The colder the water, the more CO2 it absorbs, consequently, polar regions will be the first places where surface seawaters will become undersaturated with respect to aragonite, a form of carbonate ion used by marine organisms to make their shells and skeletons, and which decreases as CO2 invades the water. In the figure below, negative values (brown colours) indicate undersaturation, i.e. pure aragonite would dissolve. Figures a and b show the aragonite saturation state of surface waters when atmospheric CO2 reaches 567 ppmv (i.e. twice the pre-industrial value). Figures c and d shows the same combined with the effects of climate change, which intensify the phenomenon, especially in the Arctic where undersaturation will occur 10 to 30 years sooner than in the Antarctic. Ice melting in the Arctic will make wide areas of ocean available to take up atmospheric CO2. There will also be huge amounts of freshwater released which further increase acidification.For millions of years until the present day all surface and near subsurface waters were supersaturated with respect to aragonite. In 2008, we can already observe that near-subsurface waters in the Canada Basin have become undersaturated due to human CO2 emissions. The phenomenon continues at a rapid rate.
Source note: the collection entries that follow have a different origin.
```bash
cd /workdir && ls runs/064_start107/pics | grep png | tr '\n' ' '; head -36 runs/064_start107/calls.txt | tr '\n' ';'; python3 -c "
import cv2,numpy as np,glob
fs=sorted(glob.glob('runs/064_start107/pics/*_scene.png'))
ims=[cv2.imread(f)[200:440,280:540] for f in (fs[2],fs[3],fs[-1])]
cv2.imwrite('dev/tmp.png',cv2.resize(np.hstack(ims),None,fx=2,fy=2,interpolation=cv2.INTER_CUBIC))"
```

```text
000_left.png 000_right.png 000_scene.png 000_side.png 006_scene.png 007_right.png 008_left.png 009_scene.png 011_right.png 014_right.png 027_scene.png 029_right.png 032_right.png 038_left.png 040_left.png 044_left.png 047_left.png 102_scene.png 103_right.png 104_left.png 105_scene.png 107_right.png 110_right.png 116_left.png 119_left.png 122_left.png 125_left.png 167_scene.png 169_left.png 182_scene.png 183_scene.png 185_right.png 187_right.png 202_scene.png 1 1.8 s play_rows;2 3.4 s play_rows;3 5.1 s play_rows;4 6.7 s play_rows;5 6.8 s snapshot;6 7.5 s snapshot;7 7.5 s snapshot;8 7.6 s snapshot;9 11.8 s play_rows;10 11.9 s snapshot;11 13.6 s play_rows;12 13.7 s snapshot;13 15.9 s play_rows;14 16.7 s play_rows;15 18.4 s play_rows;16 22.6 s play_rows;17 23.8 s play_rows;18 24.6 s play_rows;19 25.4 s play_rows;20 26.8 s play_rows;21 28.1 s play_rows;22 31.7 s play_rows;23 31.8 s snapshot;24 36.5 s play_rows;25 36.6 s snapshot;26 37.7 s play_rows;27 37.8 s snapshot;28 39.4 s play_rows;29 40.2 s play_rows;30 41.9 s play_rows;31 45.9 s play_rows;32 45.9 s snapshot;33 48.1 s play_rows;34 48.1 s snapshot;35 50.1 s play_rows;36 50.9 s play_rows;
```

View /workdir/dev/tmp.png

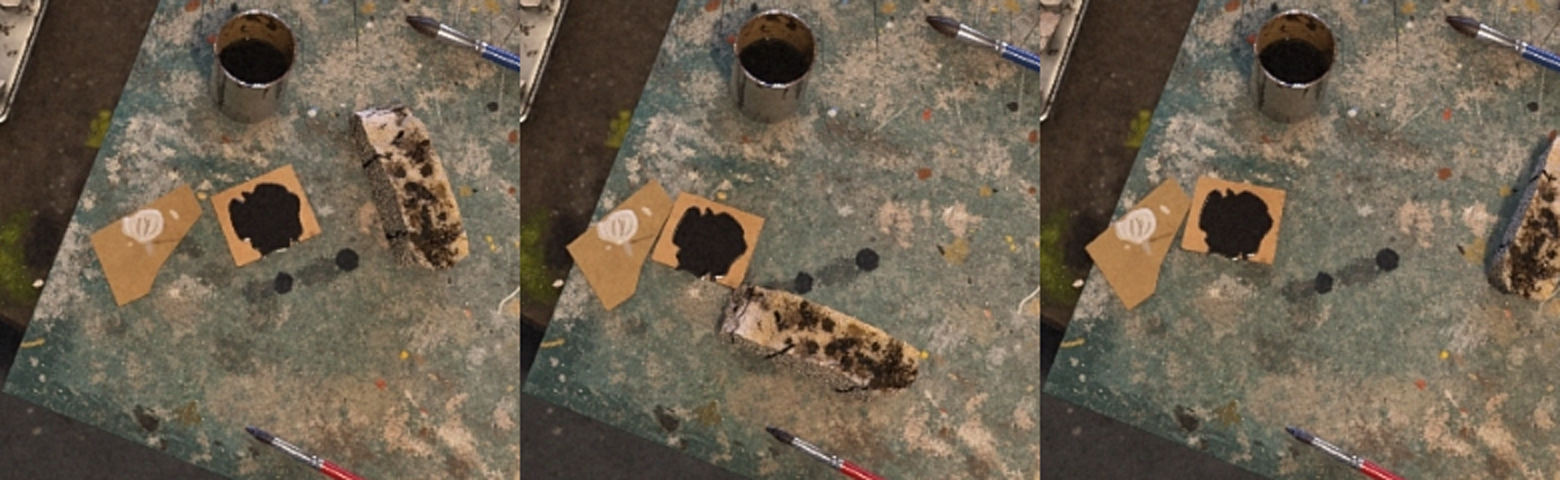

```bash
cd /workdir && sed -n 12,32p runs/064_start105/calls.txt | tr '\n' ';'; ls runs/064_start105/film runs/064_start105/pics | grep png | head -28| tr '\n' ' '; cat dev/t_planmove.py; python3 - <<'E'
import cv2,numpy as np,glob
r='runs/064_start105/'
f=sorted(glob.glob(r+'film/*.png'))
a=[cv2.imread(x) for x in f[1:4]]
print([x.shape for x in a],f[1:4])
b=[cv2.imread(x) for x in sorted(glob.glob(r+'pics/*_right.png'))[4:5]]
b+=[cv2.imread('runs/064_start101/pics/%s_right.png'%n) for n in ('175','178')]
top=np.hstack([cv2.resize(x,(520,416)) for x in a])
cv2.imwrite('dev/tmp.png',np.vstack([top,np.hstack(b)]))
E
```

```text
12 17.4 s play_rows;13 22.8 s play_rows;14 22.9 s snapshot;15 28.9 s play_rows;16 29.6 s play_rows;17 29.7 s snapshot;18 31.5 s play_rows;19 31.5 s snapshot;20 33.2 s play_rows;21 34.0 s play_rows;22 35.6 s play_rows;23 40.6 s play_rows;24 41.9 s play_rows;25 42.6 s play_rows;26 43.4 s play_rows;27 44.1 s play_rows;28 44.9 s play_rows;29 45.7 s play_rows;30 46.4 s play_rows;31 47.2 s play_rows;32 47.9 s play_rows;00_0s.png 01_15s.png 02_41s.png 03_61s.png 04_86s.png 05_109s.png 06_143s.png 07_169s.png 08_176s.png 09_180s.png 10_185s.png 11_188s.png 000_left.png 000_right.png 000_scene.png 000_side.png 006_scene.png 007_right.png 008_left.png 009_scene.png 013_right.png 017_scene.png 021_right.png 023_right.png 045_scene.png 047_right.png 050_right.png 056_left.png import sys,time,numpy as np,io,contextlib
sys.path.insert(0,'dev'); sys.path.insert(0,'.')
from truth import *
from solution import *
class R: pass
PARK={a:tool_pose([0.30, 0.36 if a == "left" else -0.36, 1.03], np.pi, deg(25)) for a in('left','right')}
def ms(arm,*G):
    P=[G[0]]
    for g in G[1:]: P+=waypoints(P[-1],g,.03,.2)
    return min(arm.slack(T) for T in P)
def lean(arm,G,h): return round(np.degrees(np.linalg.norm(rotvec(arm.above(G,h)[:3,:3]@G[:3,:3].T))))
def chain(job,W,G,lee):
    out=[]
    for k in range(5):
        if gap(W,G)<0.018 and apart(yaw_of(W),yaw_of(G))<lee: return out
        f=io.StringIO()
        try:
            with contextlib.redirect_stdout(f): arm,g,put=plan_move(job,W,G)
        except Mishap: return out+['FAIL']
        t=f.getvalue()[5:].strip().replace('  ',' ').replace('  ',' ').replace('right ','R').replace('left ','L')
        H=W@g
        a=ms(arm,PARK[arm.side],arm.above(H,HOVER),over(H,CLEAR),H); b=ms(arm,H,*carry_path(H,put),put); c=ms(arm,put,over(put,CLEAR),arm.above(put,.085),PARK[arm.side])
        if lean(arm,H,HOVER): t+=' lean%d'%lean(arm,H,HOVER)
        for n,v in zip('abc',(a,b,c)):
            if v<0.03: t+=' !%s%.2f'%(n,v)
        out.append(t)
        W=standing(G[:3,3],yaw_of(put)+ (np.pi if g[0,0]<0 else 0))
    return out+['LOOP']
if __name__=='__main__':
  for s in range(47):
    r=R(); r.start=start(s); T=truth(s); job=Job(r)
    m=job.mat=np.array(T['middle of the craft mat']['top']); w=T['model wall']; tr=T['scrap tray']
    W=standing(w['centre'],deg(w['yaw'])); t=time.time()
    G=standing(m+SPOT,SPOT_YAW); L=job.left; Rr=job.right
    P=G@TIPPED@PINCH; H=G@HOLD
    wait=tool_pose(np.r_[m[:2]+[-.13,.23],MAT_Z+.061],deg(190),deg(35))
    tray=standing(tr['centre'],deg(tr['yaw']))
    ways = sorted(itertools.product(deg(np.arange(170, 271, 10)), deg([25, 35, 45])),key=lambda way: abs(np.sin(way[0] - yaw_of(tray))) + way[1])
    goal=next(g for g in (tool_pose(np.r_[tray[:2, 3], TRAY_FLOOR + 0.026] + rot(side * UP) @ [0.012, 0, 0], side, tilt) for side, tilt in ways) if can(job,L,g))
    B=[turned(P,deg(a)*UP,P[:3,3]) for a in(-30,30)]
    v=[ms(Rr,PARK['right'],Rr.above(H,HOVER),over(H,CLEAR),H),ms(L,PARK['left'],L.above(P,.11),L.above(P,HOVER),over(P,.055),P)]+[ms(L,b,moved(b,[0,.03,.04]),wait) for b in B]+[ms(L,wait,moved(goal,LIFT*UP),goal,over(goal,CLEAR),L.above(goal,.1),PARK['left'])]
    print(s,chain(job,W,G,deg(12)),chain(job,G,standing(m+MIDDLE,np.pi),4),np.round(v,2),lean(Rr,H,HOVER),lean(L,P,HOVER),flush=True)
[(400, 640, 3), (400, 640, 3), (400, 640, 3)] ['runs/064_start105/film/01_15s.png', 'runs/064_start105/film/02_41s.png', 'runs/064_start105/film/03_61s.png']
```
Recent projections indicate that if CO2 emissions continue to rise as today, 10% of arctic surface waters will be undersaturated already by 2018, 50% by 2050 and 100% by the end of the century.
Arctic Ocean Southern Ocean (Antarctica)(J. Orr, 2008) Negative values (brown colours) indicate undersaturation, i.e. pure aragonite would dissolve. a-b shows the aragonite saturation state of surface waters when atmospheric CO2 reaches 567 ppmv (i.e. twice the pre-industrial value). c-d shows the same combined with the effects of climate change, which intensify the phenomenon, particularly in the Arctic where undersaturation will occur 10 to 30 years sooner and more intensely than in the Antarctic: ice melting in the Arctic will render wide areas of ocean available to take up atmospheric CO2, and release huge amounts of soft waters which also further increase acidification.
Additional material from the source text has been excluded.